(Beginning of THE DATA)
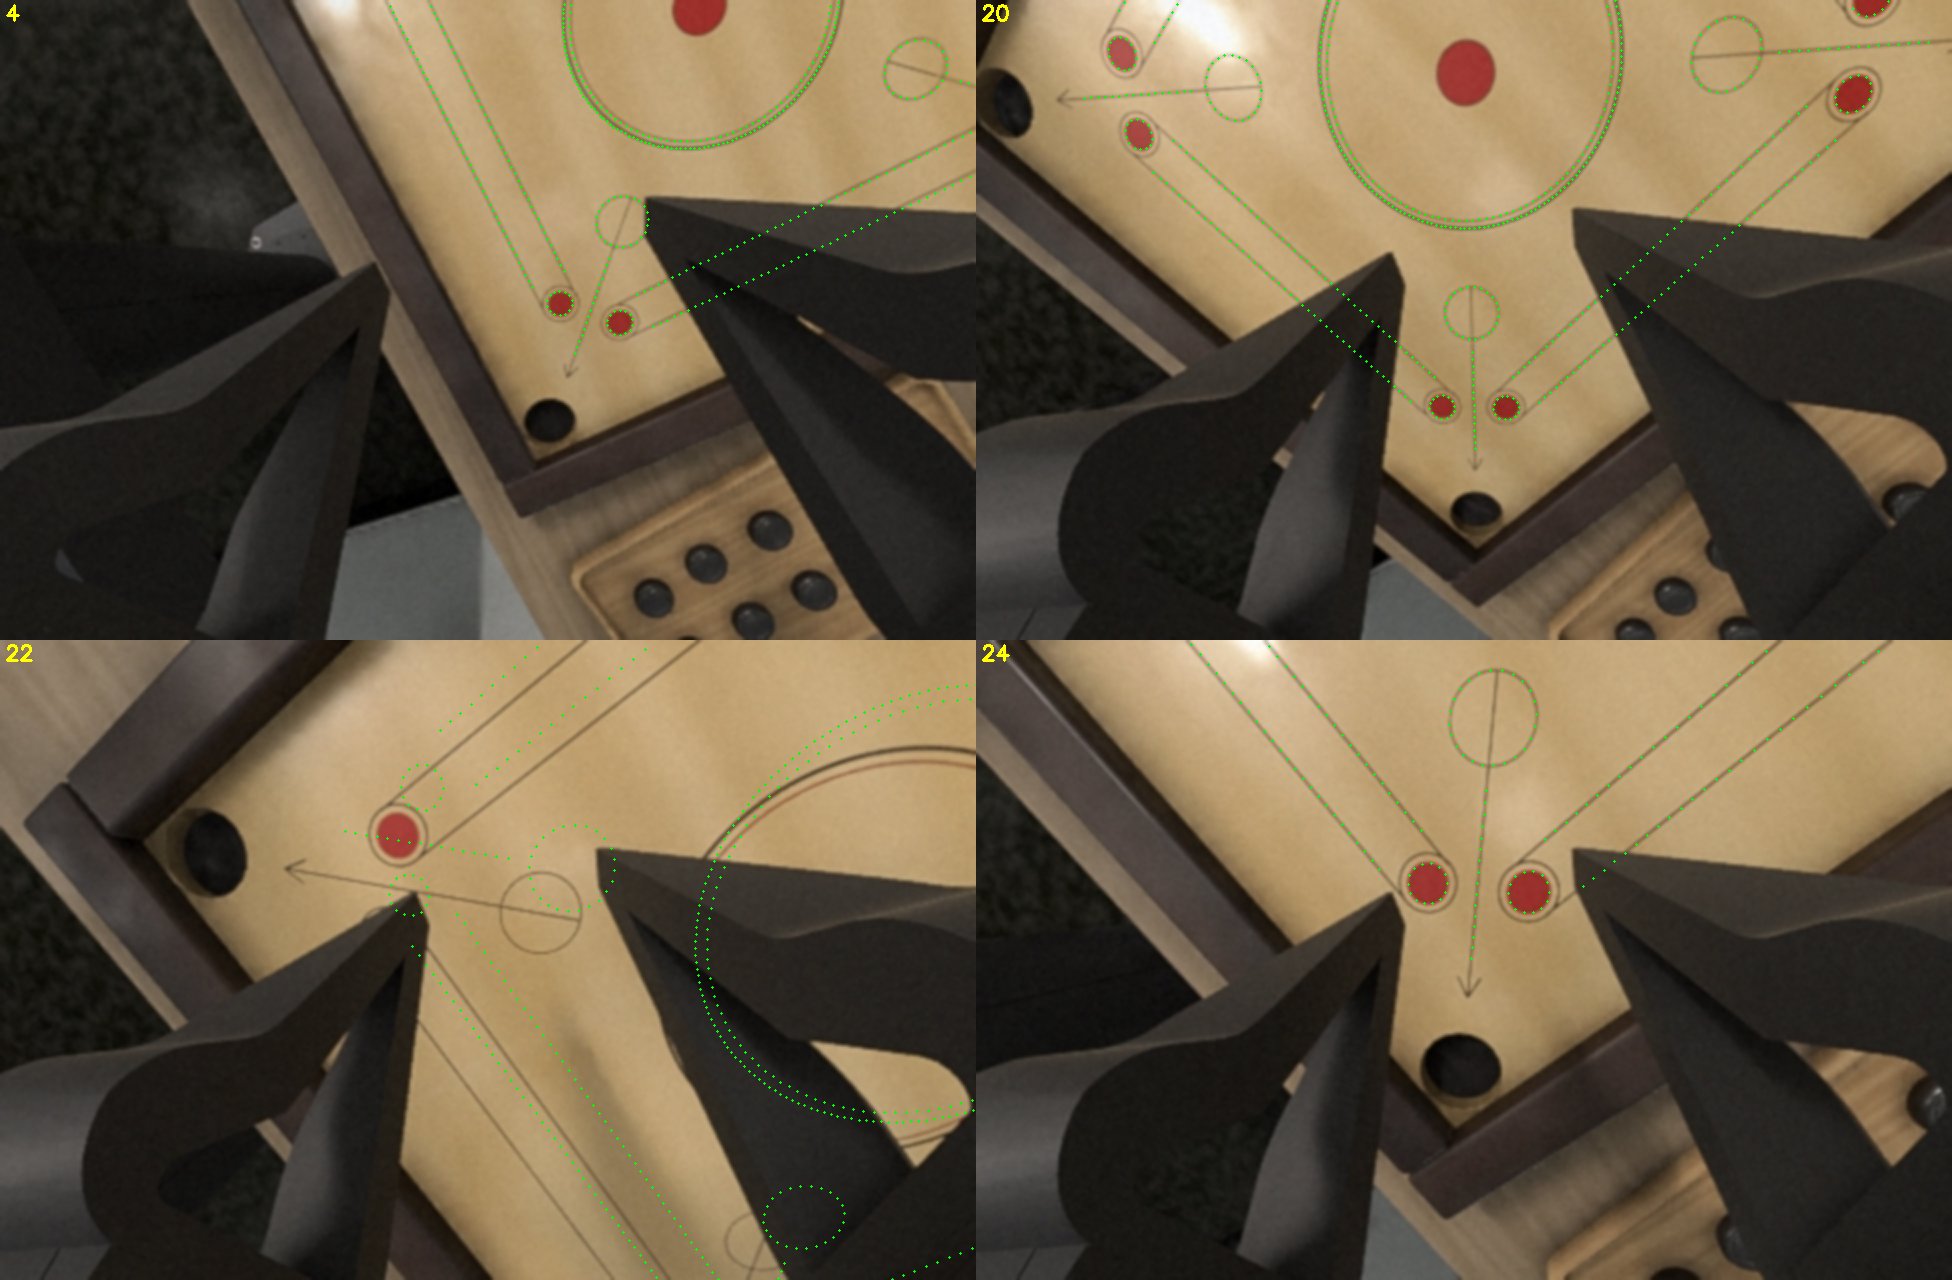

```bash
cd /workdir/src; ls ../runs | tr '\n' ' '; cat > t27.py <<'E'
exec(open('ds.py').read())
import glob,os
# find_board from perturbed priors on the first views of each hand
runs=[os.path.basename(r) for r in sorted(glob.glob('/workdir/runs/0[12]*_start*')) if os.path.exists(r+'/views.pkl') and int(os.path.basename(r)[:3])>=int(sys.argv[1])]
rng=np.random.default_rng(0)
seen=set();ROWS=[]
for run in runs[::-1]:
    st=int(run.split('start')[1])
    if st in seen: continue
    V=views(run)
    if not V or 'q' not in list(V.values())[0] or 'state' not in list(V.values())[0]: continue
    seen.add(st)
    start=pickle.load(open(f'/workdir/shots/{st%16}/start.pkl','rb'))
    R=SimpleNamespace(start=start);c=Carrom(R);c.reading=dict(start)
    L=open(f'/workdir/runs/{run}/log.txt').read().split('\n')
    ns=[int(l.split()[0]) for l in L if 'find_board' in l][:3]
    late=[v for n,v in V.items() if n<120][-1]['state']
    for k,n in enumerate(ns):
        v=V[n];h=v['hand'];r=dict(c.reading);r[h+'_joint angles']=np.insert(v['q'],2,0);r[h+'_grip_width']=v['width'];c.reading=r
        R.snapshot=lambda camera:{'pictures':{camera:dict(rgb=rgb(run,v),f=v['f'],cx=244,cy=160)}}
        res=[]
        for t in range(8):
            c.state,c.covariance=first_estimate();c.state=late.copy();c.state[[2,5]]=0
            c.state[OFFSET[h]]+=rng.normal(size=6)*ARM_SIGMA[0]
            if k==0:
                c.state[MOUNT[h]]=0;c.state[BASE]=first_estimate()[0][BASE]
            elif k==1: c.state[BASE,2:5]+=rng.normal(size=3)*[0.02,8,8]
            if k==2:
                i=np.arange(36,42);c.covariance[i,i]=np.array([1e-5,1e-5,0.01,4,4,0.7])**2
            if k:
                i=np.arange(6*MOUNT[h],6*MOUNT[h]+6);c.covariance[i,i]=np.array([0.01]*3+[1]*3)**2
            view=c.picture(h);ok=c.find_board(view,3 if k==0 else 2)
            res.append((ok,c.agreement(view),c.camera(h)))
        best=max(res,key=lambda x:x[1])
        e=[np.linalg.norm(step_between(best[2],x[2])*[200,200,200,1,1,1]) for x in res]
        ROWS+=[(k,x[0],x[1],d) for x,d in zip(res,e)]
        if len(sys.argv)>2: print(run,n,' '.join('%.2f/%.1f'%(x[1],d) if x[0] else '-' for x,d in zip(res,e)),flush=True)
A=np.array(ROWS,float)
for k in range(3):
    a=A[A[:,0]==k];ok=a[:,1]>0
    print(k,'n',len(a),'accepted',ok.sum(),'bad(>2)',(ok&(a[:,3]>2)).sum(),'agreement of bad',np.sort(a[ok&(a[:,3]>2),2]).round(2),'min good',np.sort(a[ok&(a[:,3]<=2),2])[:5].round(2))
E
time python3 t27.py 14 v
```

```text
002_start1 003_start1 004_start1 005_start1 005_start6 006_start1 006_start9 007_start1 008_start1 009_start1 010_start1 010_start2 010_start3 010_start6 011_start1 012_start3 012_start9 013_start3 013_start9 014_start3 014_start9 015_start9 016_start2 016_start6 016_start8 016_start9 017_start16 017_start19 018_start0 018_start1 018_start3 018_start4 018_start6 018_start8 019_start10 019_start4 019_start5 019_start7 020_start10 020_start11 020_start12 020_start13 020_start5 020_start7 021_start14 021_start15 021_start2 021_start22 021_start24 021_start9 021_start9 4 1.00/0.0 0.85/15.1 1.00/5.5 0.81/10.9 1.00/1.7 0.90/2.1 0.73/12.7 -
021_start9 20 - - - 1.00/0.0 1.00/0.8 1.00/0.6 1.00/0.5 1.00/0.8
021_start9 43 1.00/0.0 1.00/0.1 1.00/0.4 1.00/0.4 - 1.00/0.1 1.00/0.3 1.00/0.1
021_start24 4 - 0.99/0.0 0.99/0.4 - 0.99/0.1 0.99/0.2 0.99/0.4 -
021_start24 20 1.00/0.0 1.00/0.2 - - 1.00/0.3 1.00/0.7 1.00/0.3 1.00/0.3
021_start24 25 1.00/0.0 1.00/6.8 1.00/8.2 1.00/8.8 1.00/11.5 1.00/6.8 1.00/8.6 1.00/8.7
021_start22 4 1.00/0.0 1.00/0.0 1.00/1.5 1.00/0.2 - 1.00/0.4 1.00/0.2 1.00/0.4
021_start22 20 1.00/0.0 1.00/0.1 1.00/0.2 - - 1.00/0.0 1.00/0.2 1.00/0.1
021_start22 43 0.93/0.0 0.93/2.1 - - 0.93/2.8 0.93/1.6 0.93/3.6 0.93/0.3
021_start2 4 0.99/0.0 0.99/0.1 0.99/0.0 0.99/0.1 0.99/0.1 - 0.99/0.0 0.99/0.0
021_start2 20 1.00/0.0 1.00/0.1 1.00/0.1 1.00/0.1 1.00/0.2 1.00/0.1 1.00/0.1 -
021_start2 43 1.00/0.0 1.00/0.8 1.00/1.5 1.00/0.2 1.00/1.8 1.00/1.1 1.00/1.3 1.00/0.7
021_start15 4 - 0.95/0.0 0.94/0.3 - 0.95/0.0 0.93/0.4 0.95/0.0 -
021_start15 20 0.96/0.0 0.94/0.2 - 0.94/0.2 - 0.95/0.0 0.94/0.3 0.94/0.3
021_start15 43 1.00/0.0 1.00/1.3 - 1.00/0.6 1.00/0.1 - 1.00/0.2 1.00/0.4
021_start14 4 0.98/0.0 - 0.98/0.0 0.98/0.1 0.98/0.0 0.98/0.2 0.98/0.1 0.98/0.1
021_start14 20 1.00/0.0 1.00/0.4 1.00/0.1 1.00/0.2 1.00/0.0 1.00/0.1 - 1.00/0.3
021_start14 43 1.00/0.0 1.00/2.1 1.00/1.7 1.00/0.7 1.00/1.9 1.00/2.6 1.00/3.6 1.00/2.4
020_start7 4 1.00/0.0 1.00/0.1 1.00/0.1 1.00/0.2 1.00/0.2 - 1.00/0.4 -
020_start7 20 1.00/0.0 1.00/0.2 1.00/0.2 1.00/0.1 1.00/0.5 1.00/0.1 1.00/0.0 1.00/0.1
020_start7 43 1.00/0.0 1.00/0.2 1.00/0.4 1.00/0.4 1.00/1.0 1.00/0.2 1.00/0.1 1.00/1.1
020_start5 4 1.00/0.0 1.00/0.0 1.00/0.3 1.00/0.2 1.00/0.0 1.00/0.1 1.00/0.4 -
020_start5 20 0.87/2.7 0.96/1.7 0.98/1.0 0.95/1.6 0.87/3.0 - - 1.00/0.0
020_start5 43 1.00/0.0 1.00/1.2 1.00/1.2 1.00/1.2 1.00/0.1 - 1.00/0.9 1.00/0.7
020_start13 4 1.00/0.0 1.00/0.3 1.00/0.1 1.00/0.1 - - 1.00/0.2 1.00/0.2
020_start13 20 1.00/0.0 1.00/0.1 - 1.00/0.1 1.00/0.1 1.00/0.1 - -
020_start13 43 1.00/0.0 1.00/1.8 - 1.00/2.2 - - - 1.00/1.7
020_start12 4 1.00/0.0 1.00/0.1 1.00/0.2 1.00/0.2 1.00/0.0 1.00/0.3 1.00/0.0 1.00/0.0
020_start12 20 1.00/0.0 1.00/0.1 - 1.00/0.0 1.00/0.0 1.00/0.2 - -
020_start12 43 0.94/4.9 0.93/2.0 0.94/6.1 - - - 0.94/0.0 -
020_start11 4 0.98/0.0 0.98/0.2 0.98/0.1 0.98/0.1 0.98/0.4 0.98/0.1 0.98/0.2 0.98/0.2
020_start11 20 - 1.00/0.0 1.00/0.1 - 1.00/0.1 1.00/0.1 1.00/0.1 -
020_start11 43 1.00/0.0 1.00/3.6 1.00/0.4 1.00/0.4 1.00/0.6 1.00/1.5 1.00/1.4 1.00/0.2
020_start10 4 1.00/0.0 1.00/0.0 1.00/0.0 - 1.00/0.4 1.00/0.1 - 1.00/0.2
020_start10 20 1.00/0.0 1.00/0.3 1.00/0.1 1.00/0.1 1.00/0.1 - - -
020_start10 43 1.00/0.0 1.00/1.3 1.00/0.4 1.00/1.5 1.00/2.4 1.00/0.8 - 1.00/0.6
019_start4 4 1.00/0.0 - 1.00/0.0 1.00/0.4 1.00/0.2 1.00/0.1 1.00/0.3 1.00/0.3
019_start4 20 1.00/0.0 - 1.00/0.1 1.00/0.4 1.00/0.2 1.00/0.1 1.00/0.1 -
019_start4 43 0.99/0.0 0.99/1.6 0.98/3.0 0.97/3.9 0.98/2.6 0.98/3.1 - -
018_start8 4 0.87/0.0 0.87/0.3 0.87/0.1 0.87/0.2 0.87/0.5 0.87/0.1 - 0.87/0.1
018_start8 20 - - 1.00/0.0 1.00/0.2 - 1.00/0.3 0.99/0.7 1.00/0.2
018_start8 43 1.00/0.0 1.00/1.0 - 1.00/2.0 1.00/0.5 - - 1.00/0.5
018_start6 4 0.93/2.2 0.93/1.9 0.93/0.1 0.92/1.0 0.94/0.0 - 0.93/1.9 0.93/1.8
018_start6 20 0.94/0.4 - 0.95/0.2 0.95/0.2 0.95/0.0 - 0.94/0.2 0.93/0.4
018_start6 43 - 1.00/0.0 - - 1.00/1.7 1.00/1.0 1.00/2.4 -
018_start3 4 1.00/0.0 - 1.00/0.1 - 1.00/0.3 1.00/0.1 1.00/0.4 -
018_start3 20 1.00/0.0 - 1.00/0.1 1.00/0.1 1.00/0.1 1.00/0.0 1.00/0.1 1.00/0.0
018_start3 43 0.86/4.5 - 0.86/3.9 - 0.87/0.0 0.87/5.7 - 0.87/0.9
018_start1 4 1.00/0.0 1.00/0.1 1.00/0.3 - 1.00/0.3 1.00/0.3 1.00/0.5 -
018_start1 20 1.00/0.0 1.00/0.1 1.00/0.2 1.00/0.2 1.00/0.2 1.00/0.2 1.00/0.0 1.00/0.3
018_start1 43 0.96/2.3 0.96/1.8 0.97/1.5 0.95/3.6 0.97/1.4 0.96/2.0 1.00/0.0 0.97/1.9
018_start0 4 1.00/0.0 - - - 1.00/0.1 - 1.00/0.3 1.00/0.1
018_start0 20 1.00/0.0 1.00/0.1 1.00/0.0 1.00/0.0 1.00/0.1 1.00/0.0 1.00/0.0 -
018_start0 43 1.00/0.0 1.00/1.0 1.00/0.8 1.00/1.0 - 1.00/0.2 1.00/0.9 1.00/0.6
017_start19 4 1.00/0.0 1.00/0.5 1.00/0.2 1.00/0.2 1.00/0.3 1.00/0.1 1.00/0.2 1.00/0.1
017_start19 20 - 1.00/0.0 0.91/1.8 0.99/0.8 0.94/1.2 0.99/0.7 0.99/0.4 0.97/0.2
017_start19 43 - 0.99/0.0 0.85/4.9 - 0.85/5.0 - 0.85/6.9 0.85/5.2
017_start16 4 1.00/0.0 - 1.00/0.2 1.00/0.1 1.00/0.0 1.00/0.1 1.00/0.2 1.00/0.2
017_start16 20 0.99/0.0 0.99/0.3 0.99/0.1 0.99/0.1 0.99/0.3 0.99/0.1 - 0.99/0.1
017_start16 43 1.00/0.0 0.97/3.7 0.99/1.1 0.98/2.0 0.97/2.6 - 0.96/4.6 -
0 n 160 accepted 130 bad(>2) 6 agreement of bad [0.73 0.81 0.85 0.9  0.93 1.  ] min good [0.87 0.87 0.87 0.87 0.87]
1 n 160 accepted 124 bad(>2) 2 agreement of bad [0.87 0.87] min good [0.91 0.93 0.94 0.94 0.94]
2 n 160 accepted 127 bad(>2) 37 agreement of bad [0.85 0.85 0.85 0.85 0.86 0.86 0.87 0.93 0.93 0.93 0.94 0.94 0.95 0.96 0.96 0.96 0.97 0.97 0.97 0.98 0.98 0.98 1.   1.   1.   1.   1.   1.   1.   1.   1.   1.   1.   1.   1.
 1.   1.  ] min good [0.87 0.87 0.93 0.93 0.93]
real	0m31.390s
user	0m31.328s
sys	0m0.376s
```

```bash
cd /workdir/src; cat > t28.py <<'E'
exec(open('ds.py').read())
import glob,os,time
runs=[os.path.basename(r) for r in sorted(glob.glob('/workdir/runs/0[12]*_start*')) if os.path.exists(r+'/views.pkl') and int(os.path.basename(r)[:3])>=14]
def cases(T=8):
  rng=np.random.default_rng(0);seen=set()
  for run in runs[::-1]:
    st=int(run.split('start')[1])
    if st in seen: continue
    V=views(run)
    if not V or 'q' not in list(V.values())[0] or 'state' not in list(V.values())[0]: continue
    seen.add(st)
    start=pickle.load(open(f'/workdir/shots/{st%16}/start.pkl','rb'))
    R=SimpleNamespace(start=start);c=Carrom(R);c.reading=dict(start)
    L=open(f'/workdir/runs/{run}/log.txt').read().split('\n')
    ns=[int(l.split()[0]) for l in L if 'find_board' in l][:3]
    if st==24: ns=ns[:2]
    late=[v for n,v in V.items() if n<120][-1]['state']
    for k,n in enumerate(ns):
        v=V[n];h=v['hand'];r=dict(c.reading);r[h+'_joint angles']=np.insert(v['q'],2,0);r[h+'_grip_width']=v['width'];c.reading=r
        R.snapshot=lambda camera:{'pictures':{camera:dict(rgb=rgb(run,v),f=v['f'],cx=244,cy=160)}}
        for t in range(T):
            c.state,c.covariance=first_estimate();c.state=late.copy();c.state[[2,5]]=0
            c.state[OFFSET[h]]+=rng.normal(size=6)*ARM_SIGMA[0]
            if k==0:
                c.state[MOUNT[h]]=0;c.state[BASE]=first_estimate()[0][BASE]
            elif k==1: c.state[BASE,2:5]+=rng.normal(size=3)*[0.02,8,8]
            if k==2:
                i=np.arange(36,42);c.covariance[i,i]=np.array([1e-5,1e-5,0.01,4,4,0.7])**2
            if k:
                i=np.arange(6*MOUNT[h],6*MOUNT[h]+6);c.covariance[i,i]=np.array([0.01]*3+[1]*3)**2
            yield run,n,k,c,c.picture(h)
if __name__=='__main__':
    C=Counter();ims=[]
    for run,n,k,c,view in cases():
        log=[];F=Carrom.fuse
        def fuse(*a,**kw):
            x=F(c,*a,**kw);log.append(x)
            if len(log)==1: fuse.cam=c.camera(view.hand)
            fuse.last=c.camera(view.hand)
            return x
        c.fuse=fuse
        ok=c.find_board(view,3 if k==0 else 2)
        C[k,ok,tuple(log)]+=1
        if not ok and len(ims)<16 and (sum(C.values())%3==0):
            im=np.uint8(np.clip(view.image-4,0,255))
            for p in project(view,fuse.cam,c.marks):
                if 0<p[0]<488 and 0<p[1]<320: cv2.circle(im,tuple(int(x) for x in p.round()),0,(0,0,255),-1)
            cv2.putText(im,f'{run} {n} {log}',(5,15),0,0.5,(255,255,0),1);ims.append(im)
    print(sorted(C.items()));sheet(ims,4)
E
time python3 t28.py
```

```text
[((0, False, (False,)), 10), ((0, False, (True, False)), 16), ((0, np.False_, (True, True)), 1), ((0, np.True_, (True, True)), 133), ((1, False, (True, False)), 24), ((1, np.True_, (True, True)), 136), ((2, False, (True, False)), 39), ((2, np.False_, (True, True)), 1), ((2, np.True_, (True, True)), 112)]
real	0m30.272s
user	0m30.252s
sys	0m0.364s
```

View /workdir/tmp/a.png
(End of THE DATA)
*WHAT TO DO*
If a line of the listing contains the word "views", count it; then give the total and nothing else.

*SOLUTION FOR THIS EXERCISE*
5